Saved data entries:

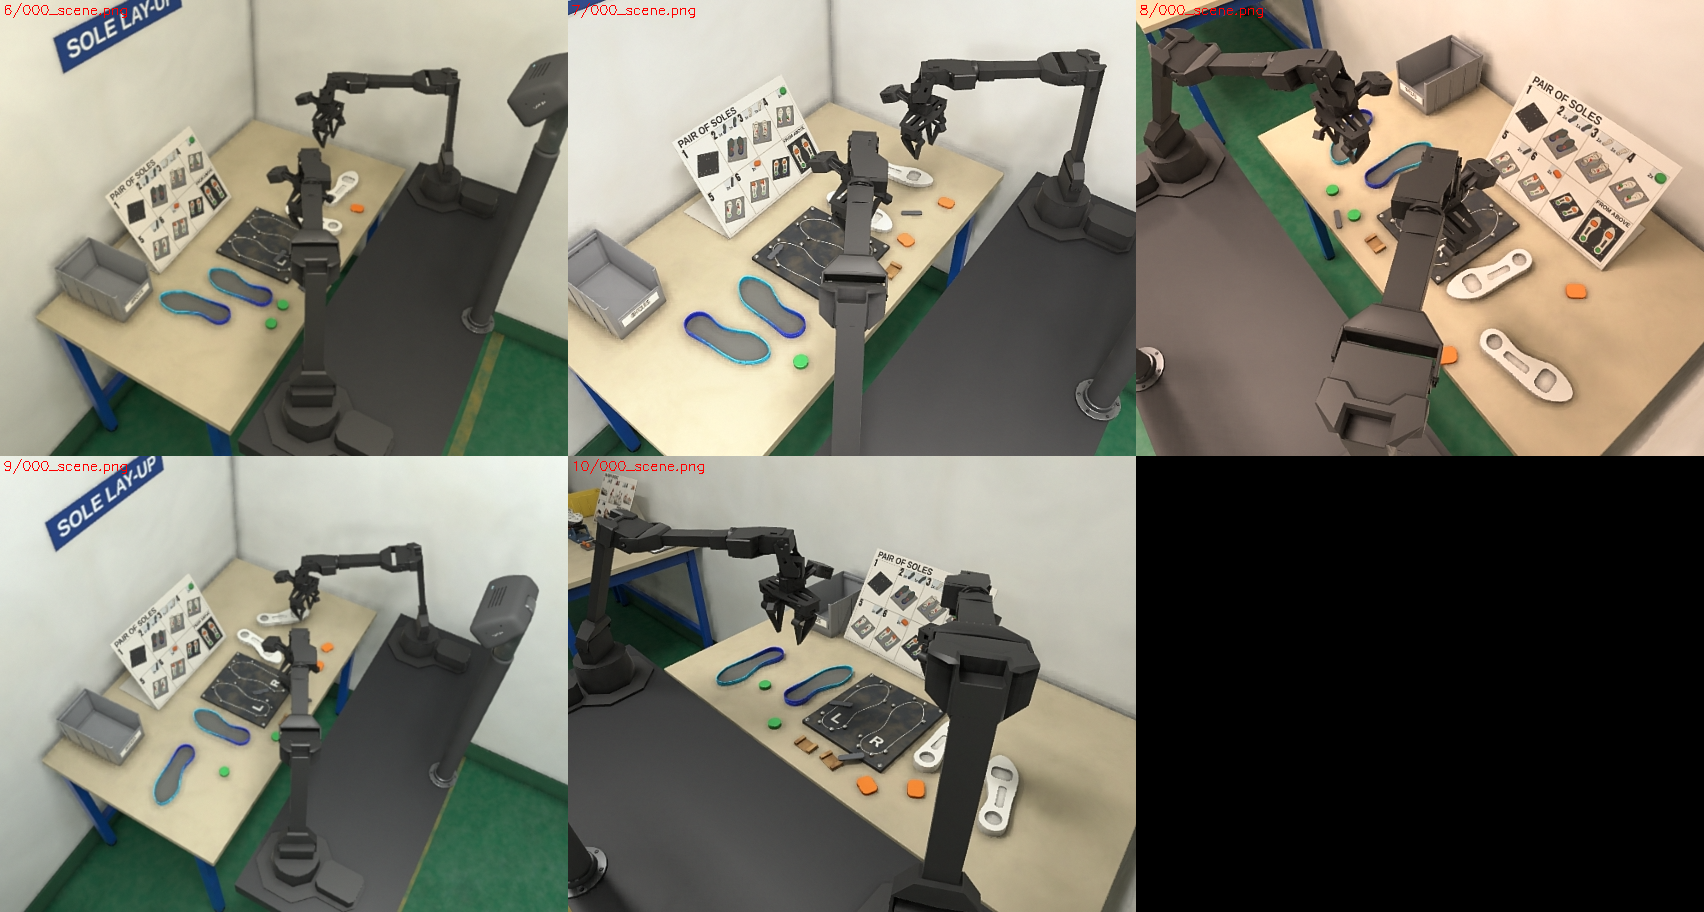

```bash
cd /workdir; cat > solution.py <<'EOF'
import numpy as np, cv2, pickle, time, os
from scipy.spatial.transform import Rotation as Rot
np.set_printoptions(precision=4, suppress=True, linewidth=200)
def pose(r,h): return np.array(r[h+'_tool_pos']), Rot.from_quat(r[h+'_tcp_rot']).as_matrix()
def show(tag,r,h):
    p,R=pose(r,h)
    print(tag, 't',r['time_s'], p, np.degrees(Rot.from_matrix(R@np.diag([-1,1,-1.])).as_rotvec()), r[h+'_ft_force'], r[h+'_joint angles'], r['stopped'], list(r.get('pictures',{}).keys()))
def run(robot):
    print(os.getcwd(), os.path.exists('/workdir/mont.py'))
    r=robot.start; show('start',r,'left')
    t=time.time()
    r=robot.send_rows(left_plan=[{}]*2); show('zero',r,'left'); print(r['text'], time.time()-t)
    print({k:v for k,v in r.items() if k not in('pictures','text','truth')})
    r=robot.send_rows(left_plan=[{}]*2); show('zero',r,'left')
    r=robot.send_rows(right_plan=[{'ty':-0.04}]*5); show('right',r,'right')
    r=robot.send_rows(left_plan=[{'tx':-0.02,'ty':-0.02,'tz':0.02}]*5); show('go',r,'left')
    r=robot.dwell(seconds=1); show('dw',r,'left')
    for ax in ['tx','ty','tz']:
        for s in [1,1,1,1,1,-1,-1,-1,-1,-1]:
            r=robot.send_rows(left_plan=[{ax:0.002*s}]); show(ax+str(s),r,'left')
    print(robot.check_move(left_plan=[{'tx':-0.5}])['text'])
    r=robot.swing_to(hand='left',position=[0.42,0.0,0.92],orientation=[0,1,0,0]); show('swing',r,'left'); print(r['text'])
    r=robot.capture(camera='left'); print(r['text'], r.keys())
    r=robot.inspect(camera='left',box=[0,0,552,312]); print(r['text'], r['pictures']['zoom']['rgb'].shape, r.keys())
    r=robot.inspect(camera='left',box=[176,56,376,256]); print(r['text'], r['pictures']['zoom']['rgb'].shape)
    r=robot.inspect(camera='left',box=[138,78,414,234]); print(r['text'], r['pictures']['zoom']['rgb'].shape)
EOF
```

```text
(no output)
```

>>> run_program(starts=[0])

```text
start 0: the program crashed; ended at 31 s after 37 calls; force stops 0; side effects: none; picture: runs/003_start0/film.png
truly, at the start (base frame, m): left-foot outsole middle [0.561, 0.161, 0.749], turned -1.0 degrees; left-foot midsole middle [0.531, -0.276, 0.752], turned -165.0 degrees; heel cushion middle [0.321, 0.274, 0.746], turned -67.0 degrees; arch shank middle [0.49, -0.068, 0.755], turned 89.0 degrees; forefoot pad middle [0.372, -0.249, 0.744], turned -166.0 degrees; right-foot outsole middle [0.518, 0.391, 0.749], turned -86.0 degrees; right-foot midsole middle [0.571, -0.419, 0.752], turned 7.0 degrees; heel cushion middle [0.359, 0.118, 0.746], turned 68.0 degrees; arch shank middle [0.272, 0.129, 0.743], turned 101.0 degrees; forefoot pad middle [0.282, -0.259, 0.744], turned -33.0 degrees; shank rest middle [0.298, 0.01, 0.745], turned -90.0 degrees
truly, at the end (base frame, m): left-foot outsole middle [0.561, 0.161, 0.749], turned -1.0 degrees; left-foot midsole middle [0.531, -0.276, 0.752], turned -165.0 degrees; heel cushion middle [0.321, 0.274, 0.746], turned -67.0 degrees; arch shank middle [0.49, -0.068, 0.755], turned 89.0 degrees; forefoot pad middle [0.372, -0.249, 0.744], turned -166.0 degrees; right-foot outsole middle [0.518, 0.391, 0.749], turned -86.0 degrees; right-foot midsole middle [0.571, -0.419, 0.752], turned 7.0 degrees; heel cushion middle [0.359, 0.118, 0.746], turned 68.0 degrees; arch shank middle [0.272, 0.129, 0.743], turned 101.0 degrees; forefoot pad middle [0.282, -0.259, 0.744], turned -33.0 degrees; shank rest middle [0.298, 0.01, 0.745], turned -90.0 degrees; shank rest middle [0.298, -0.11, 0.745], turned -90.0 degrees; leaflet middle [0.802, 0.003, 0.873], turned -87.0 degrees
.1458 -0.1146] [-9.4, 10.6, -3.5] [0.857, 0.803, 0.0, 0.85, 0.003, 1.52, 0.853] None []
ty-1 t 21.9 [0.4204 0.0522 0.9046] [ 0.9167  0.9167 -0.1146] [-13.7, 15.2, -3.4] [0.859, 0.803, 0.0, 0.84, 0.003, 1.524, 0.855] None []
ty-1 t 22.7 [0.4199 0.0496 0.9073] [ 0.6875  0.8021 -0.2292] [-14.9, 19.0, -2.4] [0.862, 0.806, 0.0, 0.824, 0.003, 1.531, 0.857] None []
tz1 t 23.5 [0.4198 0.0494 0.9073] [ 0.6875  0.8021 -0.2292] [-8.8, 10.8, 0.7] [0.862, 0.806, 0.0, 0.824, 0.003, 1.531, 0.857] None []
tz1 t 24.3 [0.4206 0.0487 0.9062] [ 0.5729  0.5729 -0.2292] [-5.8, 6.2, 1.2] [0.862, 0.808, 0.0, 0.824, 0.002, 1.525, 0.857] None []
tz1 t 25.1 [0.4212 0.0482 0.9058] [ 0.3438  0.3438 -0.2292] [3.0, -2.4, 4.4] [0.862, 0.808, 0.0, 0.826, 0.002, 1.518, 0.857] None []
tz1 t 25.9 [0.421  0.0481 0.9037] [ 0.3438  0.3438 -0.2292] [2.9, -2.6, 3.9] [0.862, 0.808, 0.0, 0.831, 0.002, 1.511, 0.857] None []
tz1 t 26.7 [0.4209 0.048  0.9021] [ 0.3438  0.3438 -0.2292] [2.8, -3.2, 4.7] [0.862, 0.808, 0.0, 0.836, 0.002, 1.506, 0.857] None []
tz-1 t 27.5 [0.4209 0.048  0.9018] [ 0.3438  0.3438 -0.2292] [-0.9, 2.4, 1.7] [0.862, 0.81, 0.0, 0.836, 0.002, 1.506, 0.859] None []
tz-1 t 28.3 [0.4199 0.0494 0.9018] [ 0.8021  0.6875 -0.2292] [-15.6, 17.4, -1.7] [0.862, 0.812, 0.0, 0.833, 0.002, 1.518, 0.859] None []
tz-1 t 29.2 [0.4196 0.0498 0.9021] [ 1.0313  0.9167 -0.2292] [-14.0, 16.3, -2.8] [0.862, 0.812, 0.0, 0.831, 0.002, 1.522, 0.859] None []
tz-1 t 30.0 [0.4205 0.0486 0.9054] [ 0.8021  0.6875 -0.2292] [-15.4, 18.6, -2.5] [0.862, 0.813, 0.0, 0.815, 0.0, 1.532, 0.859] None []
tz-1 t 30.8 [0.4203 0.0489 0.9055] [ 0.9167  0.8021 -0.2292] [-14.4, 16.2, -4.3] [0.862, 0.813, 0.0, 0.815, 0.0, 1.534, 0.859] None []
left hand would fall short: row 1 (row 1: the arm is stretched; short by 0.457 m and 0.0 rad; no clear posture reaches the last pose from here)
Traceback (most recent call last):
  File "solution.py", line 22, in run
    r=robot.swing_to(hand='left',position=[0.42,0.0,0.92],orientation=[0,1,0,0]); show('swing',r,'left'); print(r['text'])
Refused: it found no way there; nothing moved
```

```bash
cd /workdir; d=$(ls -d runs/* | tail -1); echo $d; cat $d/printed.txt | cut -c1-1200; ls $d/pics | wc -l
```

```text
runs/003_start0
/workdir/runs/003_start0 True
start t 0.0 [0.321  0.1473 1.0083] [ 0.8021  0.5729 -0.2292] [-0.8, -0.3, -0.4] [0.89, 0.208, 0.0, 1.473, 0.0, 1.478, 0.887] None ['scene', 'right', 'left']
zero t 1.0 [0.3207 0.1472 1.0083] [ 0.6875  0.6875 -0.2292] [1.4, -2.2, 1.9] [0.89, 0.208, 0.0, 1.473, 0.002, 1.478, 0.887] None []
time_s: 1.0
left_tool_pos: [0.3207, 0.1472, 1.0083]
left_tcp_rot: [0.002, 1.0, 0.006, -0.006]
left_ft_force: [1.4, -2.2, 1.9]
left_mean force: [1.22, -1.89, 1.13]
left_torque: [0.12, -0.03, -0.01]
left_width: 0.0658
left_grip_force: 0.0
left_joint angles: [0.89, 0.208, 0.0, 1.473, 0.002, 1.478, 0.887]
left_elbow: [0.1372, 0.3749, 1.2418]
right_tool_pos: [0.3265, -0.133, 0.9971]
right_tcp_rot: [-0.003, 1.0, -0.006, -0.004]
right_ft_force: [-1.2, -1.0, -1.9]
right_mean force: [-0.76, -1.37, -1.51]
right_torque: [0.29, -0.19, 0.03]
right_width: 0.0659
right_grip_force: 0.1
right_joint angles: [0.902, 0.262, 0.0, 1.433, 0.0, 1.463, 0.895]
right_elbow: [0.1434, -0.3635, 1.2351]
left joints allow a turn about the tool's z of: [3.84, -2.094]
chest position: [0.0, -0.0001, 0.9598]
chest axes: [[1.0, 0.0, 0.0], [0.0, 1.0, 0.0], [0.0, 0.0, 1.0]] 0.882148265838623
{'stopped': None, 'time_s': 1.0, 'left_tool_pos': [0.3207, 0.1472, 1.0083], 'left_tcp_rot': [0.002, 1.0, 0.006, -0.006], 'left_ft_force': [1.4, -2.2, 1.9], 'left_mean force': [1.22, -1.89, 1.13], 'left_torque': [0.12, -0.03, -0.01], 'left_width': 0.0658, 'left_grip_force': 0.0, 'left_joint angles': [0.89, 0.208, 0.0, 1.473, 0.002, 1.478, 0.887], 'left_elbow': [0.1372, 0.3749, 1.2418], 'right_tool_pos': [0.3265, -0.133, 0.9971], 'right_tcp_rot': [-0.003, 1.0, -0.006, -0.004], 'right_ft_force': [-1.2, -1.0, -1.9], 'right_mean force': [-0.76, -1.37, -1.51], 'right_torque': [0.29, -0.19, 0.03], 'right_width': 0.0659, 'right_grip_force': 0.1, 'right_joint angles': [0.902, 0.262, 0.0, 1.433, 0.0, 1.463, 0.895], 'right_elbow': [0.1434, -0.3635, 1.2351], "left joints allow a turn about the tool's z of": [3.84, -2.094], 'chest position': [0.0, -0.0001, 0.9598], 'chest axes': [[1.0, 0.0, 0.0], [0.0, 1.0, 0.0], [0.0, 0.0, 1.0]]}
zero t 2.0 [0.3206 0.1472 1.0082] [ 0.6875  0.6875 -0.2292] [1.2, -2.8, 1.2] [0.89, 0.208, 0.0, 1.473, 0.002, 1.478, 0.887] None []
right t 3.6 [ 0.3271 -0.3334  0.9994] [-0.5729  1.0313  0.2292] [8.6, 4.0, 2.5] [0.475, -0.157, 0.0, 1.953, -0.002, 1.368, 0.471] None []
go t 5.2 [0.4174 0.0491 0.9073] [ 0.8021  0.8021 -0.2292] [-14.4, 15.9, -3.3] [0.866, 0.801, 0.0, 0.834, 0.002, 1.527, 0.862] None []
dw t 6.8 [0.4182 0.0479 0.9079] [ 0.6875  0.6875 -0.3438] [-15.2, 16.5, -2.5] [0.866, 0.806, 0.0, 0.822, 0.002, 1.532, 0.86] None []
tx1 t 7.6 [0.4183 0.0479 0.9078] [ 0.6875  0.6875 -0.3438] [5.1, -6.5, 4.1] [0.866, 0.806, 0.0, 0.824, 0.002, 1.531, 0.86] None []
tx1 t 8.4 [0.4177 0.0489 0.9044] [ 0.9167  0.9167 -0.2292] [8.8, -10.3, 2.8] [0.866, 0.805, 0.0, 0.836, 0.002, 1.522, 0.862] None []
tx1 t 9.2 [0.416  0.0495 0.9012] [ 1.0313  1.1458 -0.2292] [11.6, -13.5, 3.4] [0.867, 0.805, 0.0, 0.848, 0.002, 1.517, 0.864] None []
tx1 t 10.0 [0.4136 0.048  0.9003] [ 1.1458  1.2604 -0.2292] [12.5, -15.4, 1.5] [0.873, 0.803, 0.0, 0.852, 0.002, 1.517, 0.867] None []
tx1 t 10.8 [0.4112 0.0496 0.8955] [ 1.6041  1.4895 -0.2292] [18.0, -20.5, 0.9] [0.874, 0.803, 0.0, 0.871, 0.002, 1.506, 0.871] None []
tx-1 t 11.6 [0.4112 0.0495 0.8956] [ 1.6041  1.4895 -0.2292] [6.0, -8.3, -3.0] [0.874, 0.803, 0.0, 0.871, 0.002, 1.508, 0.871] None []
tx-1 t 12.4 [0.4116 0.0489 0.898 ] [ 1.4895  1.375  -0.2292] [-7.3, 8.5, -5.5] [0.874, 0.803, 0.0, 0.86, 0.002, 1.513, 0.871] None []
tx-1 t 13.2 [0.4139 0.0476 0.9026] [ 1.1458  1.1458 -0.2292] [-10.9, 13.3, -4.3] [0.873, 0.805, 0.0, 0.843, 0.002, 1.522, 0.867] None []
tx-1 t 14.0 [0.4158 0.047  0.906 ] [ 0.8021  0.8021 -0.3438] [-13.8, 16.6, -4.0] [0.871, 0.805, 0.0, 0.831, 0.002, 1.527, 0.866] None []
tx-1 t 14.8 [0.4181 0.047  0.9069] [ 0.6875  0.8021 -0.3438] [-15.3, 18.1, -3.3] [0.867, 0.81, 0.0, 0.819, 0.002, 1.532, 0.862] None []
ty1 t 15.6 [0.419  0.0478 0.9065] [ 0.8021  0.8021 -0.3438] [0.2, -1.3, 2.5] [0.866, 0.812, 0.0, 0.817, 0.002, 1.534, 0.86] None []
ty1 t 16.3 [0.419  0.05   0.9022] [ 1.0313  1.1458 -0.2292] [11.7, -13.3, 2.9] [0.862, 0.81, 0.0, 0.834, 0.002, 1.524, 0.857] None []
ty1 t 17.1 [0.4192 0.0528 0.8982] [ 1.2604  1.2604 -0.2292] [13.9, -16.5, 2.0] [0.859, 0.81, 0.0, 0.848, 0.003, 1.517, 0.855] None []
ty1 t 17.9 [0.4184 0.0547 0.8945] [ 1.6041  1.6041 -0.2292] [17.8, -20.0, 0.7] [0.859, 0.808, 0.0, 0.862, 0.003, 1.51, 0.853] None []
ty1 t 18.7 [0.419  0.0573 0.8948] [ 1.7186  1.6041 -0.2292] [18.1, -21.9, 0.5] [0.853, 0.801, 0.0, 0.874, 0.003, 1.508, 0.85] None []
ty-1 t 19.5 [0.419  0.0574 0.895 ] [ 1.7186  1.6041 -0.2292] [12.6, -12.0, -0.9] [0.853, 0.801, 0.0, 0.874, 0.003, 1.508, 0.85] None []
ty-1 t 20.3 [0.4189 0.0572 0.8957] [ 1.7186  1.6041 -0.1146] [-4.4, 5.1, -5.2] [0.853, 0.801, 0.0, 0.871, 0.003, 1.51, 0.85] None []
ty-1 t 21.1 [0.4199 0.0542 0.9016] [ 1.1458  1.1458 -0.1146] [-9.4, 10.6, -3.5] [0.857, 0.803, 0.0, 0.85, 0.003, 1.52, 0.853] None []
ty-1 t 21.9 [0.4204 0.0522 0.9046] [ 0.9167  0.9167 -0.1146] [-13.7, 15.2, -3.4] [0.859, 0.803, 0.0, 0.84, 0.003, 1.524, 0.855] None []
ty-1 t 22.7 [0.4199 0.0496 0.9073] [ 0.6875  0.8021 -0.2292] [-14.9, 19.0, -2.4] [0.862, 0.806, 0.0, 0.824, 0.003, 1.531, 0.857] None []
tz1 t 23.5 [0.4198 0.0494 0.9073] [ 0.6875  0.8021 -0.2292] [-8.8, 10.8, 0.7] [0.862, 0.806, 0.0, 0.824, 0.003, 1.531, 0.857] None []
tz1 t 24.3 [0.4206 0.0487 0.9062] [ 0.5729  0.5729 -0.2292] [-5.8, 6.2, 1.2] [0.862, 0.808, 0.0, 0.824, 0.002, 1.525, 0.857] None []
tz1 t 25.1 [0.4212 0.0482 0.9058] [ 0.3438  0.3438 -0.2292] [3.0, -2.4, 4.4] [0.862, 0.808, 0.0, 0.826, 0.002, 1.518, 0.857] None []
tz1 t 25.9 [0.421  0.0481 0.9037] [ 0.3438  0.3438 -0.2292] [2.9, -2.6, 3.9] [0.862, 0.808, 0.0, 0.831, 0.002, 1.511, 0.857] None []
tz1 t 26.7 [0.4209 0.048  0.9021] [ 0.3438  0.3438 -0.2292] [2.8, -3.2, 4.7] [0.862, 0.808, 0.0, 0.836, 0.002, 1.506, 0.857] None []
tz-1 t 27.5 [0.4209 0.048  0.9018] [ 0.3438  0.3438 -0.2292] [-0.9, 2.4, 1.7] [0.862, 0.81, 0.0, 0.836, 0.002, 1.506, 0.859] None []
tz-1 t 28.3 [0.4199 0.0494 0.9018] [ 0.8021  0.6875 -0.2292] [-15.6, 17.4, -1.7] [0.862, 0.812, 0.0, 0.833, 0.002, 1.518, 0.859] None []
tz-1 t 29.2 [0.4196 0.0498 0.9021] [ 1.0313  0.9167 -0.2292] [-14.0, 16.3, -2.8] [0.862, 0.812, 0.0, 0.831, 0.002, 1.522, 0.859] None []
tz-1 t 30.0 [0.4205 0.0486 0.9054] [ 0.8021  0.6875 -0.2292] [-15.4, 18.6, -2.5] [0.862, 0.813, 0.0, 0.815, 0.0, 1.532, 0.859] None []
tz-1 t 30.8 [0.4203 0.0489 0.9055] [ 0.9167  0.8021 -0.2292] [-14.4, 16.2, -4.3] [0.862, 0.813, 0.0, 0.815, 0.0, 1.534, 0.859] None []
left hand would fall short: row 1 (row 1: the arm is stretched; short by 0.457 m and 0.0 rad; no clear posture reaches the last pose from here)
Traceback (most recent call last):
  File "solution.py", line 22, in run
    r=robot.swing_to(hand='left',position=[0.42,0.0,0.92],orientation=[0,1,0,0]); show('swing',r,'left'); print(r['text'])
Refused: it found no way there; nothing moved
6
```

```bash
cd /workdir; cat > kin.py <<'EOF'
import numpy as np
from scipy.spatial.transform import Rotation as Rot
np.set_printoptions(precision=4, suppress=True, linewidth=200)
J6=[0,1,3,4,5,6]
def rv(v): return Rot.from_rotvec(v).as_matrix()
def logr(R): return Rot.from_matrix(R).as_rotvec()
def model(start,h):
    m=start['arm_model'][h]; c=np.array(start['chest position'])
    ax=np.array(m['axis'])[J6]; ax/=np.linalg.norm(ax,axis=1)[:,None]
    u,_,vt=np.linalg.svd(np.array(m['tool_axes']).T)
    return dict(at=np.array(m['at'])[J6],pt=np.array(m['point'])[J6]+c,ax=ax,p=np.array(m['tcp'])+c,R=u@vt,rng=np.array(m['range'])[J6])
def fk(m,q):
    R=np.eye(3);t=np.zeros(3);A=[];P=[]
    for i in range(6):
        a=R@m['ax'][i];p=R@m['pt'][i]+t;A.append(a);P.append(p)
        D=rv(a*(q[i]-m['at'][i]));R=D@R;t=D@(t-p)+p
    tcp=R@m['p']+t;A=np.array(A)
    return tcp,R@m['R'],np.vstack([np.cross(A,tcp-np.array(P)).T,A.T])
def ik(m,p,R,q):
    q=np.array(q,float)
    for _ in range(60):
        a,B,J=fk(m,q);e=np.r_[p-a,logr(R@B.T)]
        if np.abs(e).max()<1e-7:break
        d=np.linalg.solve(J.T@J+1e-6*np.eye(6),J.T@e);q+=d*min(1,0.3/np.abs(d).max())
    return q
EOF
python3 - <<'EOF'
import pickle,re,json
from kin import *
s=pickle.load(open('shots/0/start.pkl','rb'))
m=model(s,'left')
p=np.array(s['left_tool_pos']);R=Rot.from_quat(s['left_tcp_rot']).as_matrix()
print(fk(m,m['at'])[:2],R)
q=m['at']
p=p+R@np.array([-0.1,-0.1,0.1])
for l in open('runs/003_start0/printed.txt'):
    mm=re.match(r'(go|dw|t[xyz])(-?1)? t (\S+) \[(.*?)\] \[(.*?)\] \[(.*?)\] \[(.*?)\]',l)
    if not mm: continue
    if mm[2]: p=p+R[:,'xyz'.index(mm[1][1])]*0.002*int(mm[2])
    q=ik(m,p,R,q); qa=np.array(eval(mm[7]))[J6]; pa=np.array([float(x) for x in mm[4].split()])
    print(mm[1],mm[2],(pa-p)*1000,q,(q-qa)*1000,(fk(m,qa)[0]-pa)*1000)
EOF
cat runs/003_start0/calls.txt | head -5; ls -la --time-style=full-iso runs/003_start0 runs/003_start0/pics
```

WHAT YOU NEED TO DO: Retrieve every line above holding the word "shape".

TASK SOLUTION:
    r=robot.inspect(camera='left',box=[0,0,552,312]); print(r['text'], r['pictures']['zoom']['rgb'].shape, r.keys())
    r=robot.inspect(camera='left',box=[176,56,376,256]); print(r['text'], r['pictures']['zoom']['rgb'].shape)
    r=robot.inspect(camera='left',box=[138,78,414,234]); print(r['text'], r['pictures']['zoom']['rgb'].shape)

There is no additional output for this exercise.